Der Kreuzschnabel

Ein Vogelnarr, wie es keinen zweiten mehr gegeben hat, das war der "Dieteler", ein alte Bergknppe von Schwaz. Ein besonderer Liebhaber aber war er von den Kreuzschnäbeln, denn er wußte ja, wie diese Vögelein einst, obwohl vergeblich, sich abgemüht hatte, mit ihrem Schnabel die Nägel aus dem Kreuze des sterbenden Gottmenschen herauszuziehen, und daß der Heiland zur Erinnerung an ihr mitleidiges und erbarmungsvolles Bemühen ihnen seitdem das Horn ihres Schnabels über's Kreuz habe wachsen lassen. Darum hatte er von dieser Gattung immer zwei Stücke im engen , kleinen, aus Eisendraht geflochtenen Käfige.

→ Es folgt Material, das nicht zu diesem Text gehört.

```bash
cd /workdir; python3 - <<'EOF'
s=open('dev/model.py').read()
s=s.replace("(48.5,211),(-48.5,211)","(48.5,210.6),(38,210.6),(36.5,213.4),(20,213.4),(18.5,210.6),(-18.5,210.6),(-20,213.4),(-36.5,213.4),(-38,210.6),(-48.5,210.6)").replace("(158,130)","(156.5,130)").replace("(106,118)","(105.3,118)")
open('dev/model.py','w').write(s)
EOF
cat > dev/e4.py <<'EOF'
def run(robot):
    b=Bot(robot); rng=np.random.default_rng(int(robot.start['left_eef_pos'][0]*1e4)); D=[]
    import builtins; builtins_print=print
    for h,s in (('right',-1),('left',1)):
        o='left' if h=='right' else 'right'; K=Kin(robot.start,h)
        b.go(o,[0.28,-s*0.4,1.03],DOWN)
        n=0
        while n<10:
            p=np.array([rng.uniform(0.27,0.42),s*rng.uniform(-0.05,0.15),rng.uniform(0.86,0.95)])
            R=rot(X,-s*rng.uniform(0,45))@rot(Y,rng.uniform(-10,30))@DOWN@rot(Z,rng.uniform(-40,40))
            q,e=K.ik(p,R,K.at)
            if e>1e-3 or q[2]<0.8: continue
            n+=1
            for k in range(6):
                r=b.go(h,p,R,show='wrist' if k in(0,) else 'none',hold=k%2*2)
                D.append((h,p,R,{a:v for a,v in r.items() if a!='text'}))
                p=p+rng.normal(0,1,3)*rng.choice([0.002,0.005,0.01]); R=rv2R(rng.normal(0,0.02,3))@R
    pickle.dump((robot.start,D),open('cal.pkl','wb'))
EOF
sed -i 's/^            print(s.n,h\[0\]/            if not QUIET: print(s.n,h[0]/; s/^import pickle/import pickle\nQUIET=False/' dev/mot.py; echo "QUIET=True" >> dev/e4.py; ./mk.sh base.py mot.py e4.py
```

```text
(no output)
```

Doch war es ihm leid, daß es nur Linksschnäbel waren, d. h. solche, bei denen sich das obere Schnabelhorn über das untere auf der linken Seite krümmte; einen Rechtsschnabel hätte er so sehnlich gewünscht, denn von einem Hause, wo ein solcher sich befindet, muß alles Unheil weichen und ferne bleiben.

In seiner Nachbarschaft war nun eine Betrübte, d. i. vom Teufel Besessene. Diese kam oft zum Dieteler auf Besuch; er aber hatte daran, wie sich leicht denken läßt, nicht gar sonderliche Freude. Er hat sie immer lieber bei der Ferse als bei den Zehen gesehen und konnte nimmermehr den Wunsch unterdrücken, daß diese unheimliche Person doch für immer ausbleiben möchte.

Einmal machte er nun einen Fang, der ihm um theures Geld nicht feil gewesen wäre! Ein Rechstschnabel hieng an seiner Leimruthe. Wie vorsichtig er ihn abnahm! Wie froh er nach Hause eilte! Und mitten zwischen den zwei Linksschnäbeln wies er ihm den Ehrenplatz in seiner Gefangenschaft an.

Bald darauf kam nun die Betrübte wieder zum Besuche. Ihr erster Blick ward auf den Fensterbalken gerichtet, wo die Kreuzschnäbel hiengen. "Schau mal den Dieteler an," sagte sie dann, "hat er itzt gar drei Kreuzschnäbel - und einen Rechtsschnabel auch noch dazu," setzte sie schnippisch bei. "Ja freilich," sagte der schlaue Dieteler ganz ruhig und gelassen, war aber schon fest überzeugt, daß der Rechtsschnabel seine Wirkung machen würde; und wie gedacht so geschehen. Von dort an kam die Betrübte nimmermehr in Dieteler's Haus. (Bei Schwaz. P. H. Högl.)


Quelle: Sagen, Märchen und Gebräuche aus Tirol, Gesammelt und herausgegeben von Ignaz Vinzenz Zingerle, Innsbruck 1891, Nr. 296, Seite 178.